Well, I thought to myself, you’re not John or Hans, thank God, but you’ll do. They can keep the professionals - and they can certainly keep McAuslan, and the farther away the better - and we’ll get by very nicely.
He was looking at me inquiringly, and I realised I had been letting my thoughts stray.
“Oh … thanks, McGilvray. I saw your mother and great-uncle; they’re fine. Come and finish the belt in my room and I’ll tell you about them.” I was turning away when a thought struck me, and I paused, hesitating: I could sense that stern shade with her black ebony cane frowning down in disapproval from some immaculate, dusted paradise, but I couldn’t help that. “Oh, yes, and you’d better bring your socks with you.”
Sorry, Granny MacDonald, I thought, but a man’s got to do what a man’s got to do.
Captain Errol
Whenever I see television newsreels of police or troops facing mobs of rioting demonstrators, standing fast under a hail of rocks, bottles, and petrol bombs, my mind goes back forty years to India, when I was understudying John Gielgud and first heard the pregnant phrase “Aid to the civil power”. And from that my thoughts inevitably travel on to Captain Errol, and the Brigadier’s pet hawks, and the great rabble of chanting Arab rioters advancing down the Kantara causeway towards the thin khaki line of 12 Platoon, and my own voice sounding unnaturally loud and hoarse: “Right, Sarn’t Telfer - fix bayonets.”

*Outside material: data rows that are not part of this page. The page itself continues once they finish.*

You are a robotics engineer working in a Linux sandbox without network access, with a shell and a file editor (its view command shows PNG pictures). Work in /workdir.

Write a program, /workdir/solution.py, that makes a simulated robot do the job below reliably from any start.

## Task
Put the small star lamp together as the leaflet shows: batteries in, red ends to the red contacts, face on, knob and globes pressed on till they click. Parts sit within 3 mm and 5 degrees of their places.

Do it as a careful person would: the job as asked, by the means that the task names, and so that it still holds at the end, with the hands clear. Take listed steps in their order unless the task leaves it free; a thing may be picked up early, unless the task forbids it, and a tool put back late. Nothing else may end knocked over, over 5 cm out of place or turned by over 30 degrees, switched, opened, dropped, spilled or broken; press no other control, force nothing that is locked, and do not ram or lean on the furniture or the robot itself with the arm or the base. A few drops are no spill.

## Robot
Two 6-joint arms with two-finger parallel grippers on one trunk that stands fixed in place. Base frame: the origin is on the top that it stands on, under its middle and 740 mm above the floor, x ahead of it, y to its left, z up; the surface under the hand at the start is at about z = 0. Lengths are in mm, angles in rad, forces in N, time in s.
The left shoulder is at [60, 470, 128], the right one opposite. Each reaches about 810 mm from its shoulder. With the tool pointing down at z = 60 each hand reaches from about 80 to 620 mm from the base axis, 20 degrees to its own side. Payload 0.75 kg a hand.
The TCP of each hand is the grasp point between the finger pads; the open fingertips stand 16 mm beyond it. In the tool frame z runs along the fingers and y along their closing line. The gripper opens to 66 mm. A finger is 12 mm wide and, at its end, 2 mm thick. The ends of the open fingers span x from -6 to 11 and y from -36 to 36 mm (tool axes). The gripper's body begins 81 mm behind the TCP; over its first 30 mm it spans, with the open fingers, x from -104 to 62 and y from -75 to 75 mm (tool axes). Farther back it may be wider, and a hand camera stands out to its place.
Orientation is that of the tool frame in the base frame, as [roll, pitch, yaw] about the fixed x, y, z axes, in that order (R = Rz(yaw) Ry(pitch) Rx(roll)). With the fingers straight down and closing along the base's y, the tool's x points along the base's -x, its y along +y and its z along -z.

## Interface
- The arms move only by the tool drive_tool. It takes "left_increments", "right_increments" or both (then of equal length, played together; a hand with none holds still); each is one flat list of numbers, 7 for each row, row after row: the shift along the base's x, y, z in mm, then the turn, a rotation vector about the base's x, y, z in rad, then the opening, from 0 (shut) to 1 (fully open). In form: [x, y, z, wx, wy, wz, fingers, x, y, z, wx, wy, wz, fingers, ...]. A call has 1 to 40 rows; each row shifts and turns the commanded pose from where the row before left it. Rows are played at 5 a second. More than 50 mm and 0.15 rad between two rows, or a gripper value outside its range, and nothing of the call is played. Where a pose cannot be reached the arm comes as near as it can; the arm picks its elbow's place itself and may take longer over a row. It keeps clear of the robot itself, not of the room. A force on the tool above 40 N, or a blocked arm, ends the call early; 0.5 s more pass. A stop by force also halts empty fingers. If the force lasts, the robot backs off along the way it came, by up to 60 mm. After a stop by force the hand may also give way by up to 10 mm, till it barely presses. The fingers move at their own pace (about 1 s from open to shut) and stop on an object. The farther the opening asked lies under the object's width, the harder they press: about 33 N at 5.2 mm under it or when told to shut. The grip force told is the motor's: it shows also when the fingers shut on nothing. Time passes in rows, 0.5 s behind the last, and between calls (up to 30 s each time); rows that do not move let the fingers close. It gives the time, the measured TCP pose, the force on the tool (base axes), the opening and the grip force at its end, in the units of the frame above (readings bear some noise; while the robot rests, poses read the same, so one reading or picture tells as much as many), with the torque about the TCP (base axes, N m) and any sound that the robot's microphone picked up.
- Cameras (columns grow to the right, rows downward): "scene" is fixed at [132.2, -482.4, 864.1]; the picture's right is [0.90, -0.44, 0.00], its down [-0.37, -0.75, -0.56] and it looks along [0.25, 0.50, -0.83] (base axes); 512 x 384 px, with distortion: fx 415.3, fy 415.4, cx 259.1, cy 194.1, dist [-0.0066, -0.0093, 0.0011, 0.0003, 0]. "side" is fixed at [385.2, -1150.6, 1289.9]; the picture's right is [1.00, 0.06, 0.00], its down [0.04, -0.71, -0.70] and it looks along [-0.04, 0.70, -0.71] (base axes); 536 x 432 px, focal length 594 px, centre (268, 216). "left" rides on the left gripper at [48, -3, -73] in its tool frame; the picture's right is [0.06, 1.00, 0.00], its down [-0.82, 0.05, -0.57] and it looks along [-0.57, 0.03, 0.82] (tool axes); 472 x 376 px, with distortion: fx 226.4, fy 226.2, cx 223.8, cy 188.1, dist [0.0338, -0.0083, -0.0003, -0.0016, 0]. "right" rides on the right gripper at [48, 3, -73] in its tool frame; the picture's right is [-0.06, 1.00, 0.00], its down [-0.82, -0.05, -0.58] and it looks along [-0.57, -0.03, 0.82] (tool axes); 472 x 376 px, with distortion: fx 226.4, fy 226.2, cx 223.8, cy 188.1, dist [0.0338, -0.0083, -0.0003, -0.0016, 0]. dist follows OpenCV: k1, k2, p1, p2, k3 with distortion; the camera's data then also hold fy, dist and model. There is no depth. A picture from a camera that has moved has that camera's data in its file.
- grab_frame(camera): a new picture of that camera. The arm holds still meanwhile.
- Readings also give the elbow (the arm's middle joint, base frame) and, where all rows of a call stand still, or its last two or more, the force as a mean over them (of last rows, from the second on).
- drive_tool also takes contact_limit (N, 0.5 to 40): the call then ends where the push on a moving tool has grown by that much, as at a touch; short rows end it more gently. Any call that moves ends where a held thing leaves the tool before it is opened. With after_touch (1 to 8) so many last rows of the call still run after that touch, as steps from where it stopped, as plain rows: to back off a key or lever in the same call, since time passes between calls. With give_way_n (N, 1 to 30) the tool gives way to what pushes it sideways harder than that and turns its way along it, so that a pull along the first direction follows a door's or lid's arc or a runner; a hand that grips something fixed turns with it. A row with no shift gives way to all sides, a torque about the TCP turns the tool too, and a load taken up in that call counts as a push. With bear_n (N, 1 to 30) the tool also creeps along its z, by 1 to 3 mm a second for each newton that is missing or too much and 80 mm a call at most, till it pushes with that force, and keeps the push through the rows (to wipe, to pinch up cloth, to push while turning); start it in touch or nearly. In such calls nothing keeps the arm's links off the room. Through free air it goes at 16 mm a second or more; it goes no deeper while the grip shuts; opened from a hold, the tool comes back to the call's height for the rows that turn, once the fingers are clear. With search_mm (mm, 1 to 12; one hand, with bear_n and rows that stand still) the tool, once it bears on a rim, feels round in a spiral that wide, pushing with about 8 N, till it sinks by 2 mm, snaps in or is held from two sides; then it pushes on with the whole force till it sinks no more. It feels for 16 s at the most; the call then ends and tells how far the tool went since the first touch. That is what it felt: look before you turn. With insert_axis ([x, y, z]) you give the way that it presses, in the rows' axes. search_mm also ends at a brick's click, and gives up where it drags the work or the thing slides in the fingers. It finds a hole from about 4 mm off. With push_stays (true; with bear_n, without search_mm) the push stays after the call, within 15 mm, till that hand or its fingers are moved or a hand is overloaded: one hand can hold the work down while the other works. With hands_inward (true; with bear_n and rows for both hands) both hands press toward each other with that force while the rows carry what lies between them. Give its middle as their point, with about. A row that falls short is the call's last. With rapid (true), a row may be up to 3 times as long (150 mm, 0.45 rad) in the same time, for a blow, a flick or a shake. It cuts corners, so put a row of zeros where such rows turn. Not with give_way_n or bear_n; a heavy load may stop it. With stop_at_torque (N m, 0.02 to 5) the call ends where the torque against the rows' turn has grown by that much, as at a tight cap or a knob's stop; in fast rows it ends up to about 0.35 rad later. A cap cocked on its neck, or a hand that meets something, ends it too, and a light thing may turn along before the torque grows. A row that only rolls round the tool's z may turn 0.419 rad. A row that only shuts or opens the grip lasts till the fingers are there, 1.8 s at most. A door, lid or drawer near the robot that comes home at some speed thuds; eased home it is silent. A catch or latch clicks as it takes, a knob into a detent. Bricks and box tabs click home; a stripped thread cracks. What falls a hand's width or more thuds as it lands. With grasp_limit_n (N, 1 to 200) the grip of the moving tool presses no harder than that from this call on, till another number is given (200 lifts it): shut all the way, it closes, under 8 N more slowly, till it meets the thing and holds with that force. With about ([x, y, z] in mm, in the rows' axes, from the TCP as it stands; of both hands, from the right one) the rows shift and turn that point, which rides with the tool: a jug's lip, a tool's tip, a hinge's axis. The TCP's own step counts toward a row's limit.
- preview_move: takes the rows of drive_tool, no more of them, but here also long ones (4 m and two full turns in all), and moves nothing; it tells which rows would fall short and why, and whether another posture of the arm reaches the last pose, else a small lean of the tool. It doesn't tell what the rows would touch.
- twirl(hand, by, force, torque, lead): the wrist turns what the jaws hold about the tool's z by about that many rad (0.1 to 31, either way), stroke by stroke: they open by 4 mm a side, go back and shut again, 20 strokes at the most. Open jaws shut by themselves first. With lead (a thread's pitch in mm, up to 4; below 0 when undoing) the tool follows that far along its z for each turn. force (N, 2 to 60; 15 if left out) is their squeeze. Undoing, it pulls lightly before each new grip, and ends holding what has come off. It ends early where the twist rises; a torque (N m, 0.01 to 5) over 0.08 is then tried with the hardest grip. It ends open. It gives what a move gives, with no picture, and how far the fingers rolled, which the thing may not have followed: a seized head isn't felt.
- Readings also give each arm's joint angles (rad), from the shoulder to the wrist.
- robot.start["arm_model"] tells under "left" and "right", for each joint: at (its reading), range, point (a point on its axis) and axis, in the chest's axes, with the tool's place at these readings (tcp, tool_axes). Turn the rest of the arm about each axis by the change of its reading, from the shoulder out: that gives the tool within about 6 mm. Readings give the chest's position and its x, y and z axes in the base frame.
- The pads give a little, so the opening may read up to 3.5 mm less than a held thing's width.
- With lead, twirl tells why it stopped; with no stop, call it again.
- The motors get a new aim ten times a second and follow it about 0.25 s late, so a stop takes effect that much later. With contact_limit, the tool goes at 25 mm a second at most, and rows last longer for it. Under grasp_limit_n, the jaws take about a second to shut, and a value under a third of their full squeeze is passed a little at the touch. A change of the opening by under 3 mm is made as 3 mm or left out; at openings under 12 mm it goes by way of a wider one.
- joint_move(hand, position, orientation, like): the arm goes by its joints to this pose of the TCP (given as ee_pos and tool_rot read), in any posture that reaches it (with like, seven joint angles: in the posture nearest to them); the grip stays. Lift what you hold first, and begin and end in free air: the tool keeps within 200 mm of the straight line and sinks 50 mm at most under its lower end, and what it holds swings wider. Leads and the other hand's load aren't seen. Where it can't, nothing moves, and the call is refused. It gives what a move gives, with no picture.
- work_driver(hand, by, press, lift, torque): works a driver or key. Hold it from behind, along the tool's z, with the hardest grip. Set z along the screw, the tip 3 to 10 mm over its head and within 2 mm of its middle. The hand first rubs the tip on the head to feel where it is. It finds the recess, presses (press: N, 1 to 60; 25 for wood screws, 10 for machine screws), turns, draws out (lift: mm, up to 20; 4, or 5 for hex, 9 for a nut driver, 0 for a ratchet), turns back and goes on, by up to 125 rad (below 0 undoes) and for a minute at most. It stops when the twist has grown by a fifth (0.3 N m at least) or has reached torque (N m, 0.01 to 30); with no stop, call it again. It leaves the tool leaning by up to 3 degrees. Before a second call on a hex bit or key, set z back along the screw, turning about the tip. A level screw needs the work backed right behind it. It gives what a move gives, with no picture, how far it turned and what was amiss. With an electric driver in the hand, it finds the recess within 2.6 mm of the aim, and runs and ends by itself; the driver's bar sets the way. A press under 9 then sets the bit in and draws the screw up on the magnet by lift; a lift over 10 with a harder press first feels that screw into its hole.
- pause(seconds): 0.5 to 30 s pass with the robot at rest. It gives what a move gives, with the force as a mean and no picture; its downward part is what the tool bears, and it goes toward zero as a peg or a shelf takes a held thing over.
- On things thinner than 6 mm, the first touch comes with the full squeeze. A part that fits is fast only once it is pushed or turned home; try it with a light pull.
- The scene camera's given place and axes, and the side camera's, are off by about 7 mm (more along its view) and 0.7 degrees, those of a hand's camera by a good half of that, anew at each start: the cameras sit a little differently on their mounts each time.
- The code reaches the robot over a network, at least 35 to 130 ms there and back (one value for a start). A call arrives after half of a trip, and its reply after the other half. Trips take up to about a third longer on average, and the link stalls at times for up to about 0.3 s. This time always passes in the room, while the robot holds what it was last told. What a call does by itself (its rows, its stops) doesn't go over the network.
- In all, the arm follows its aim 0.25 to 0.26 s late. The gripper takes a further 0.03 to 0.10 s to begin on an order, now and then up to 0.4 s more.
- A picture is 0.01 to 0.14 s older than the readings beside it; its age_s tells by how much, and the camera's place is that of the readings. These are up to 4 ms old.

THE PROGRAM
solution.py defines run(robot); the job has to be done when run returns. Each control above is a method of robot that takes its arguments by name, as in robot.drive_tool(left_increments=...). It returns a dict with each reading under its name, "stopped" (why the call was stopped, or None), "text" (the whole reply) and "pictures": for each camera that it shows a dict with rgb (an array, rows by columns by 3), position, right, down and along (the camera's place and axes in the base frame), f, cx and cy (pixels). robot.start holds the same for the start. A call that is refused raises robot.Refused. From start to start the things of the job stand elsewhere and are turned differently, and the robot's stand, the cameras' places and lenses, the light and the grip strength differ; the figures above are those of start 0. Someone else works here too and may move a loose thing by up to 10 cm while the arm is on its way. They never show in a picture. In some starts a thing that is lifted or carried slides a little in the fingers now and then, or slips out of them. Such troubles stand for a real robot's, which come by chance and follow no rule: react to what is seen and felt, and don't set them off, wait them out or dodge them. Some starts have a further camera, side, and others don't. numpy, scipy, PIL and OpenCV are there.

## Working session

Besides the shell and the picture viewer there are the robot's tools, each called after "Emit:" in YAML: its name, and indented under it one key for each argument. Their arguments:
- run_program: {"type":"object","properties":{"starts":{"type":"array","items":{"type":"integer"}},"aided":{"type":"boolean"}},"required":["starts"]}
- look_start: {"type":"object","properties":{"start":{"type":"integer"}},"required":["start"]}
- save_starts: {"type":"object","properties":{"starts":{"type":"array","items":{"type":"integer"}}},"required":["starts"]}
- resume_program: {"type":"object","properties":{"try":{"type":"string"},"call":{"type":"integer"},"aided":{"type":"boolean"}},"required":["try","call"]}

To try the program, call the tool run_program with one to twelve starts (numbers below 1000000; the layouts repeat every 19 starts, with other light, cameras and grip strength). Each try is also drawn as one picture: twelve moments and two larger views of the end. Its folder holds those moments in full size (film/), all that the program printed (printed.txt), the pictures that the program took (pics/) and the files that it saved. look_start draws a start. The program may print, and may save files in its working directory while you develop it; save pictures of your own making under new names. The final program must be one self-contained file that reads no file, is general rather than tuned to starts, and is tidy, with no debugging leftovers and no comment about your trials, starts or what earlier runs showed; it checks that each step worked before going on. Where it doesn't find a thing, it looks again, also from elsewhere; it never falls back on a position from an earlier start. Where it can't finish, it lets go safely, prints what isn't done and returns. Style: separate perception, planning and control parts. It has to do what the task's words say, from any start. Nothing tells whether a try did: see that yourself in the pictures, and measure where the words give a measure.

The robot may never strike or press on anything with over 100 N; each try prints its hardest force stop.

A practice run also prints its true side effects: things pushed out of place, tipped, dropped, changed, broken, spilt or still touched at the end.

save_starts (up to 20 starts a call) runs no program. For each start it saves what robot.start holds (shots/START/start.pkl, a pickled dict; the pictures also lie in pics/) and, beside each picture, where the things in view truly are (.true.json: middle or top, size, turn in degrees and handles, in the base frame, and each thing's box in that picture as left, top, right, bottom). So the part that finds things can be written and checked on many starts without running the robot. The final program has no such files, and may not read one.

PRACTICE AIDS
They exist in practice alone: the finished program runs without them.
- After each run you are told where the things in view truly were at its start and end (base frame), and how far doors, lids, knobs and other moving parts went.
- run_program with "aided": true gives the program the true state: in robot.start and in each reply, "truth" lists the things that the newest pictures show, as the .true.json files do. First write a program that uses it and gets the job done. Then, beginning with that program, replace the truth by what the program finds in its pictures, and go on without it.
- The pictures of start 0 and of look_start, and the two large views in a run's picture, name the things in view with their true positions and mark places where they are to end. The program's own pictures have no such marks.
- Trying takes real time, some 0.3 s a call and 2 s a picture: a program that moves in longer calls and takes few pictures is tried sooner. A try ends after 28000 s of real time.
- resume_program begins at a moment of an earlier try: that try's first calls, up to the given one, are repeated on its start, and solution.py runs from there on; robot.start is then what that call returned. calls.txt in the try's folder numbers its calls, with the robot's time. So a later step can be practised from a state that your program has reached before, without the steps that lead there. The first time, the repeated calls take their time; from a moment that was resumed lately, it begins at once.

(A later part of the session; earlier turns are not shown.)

Aid to the civil power, you see, is what the British Army used to give when called on to deal with disorder, tumult, and breach of the peace which the police could no longer control. The native constabulary of our former Italian colony being what they were - prone to panic if a drunken bazaar-wallah broke a window - aid to the civil power often amounted to no more than sending Wee Wullie out with a pick handle to shout “Imshi!”; on the other hand, when real political mayhem broke loose, and a raging horde of fellaheen several thousand strong appeared bent on setting the town ablaze and massacring the European population, sterner measures were called for, and unhappy subalterns found themselves faced with the kind of decision which Home Secretaries and Cabinets agonise over for hours, the difference being that the subaltern had thirty seconds, with luck, in which to consider the safety of his men, the defenceless town at his back, and the likelihood that if he gave the order to fire and some agitator caught a bullet, he, the subaltern, would go down in history as the Butcher of Puggle Bazaar, or wherever it happened to be.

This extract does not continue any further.